Yes, Star Wars: Andor has some Easter Eggs, but one of them stands out

Still image from third episode of Andor
Image credit: Disney+

If you’re reading this article, then I’m probably like you, in that I’ve been a Star Wars fan for practically as long as I can remember. And yet, I never really thought of myself as one of THOSE Star Wars fans. You know the kind I’m talking about. The ones that get psyched up when they see that The Mandalorian is wielding the rifle from the 1978 Star Wars Holiday Special. The ones who sound an air horn when a character intones, “I’ve got a bad feeling about this.” The ones who saw the blue Twi’lek Jedi Aayla Secura show up in Star Wars Episode II: Attack of the Clones, and whispered in reverie under their breath, 'It all really counts. It all matters.'

To me, despite George Lucas saying of the series’ revisitation of themes and settings that “It’s like poetry; it rhymes,” cross references and callbacks have never really been what Star Wars was about. As a kid, Star Wars was about new aliens and spaceships and superpowers which dazzled you with the possibility of a setting you could never fully know, the challenge of an unlikely few against an incomprehensibly enormous evil, and, while always inevitably bearing a heavy cost, the triumph of hope against all odds. I’m not interested in knowing how Han Solo got his lucky dashboard dice. What I want from Star Wars is what it did for me when my dad took me to see the 20th anniversary theatrical revival for the first time in 1997: I want to see something I’ve never seen before.

Or, at any rate, that’s what I’ve always told myself.

Still image of Diego Luna as Cassian Andor
Image credit: Disney

The egg that cracked me.

Andor showrunner Tony Gilroy has repeatedly stated that Andor is not a show of Easter Eggs and fanservice. It’s about telling an original story in the Star Wars universe about the unrelenting bureaucratic tyranny, the consequences it leaves in its wake, and the resistance which will always rise against it. In other words, if you’re going into this Rogue One prequel looking for the next Baby Yoda, you’re going to be disappointed.

After the three episode premiere last week, I believed him. Andor is entirely its own animal, coarser and more raw than we’ve ever seen Star Wars before. Cassian is in many ways Star Wars’ first truly adult protagonist, surrounded by sex and swearing and adult relationships and, most importantly, the mundane obligations of persistence under a regime designed to crush your spirit.

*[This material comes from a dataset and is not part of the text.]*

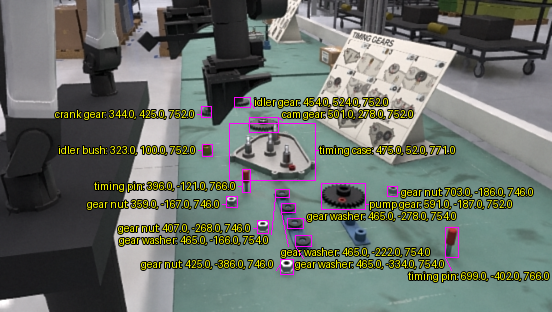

This week, it seems we’ve entered the series’ second act. We know our principal players, and it’s time for them to start making moves. Andor follows his mysterious contact, the artifact dealer Luthen, to a world where he’s to make contact with others who wish to do something about their galaxy in shackles. As an artifact dealer, Luthen’s shop provides a lot of opportunities for Easter Eggs. We see a piece of Jedi Master Plo Koon’s methane breath mask. We spot a Twi’lek kalikkori, a deeply personal family artifact pivotal to the final season of the animated series Star Wars: Rebels. There’s Mandalorian armor, Jedi and Sith holocrons, even a suit which bears a striking resemblance to the video game protagonist from the 2008 video game Star Wars: The Force Unleashed. All pleasing to Star Wars reference hunters, but easily dismissed as little more than cute references. Window dressing. Treats for the fans waiting to be acknowledged that, yes, this is still Star Wars, and all the things you love are things we love too.

Stellan Skarsgard in Andor
Image credit: Lucasfilm

As Luthen sends Andor off to meet with his contacts in the nascent Rebellion, he loans our hero an artifact to prove his bona fides. It’s a crystal pendant, easily identifiable as a kyber crystal – the power source of a lightsaber. But then, Luthen explains, as little more than an aside, its deeper significance.

"It's a Kuati signet,” Luthen says. “Blue kyber. Skystone. The ancient world. Celebrates the uprising against the Rakatan invaders."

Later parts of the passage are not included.